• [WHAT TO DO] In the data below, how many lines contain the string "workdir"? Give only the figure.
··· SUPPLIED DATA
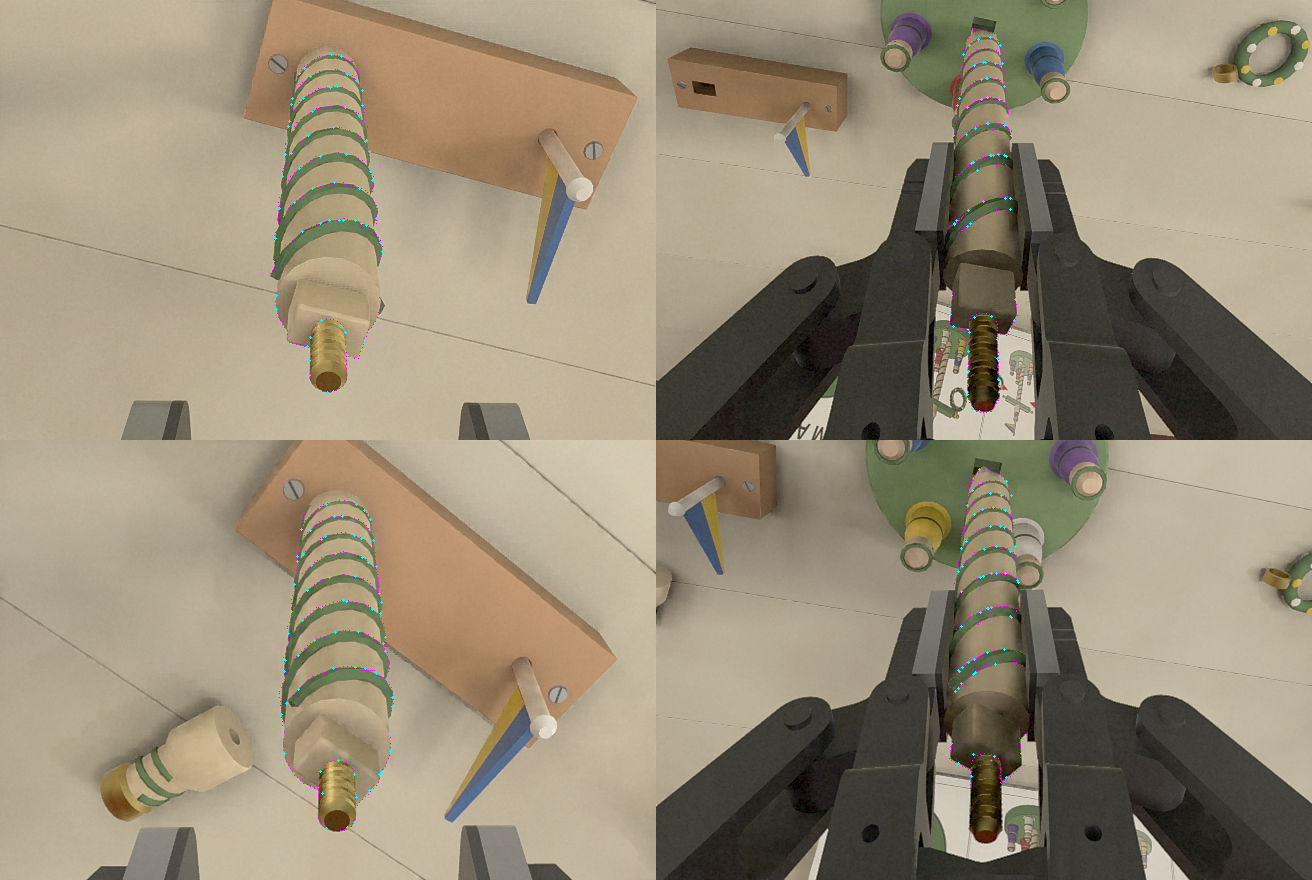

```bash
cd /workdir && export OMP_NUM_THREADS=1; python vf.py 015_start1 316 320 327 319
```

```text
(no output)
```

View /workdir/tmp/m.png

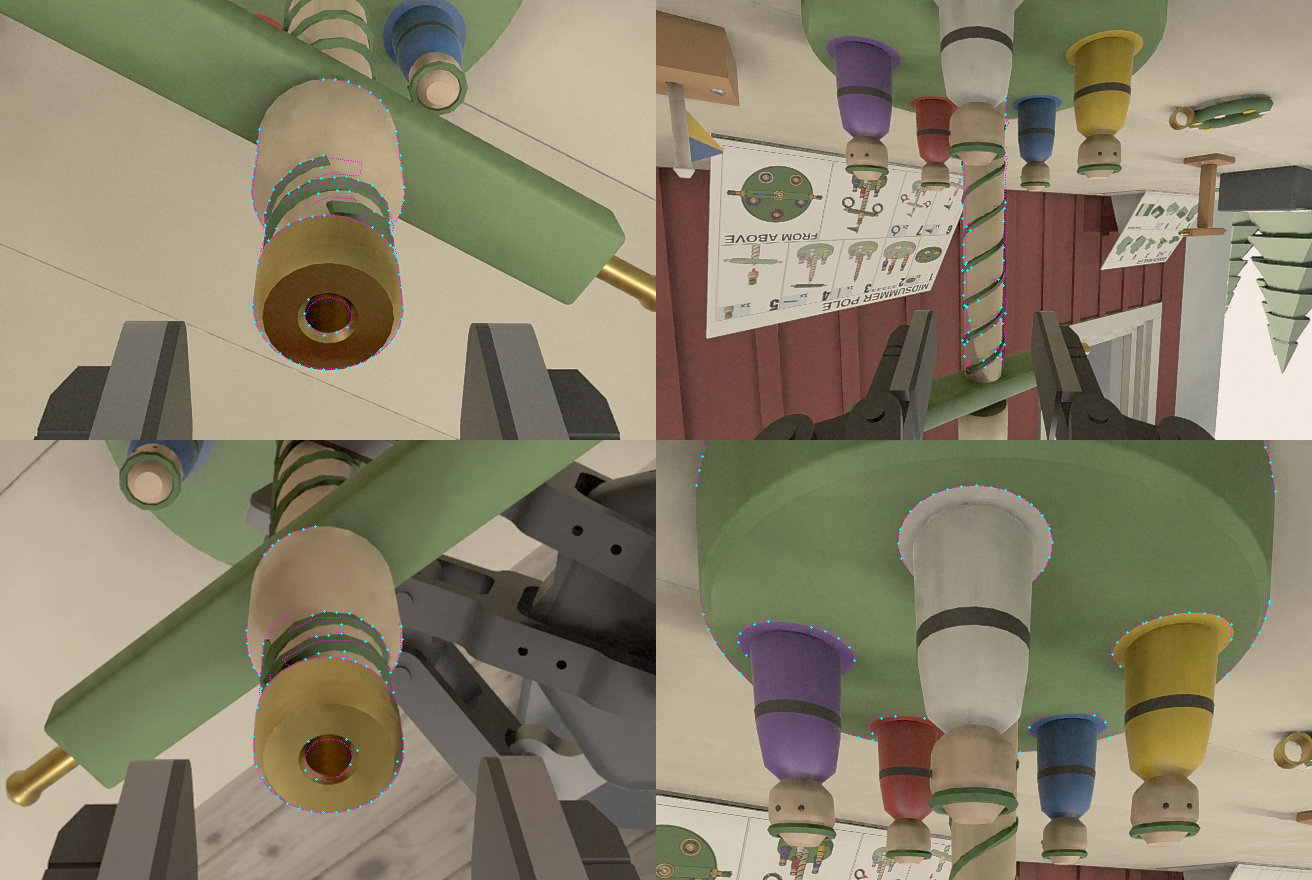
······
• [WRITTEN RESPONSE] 2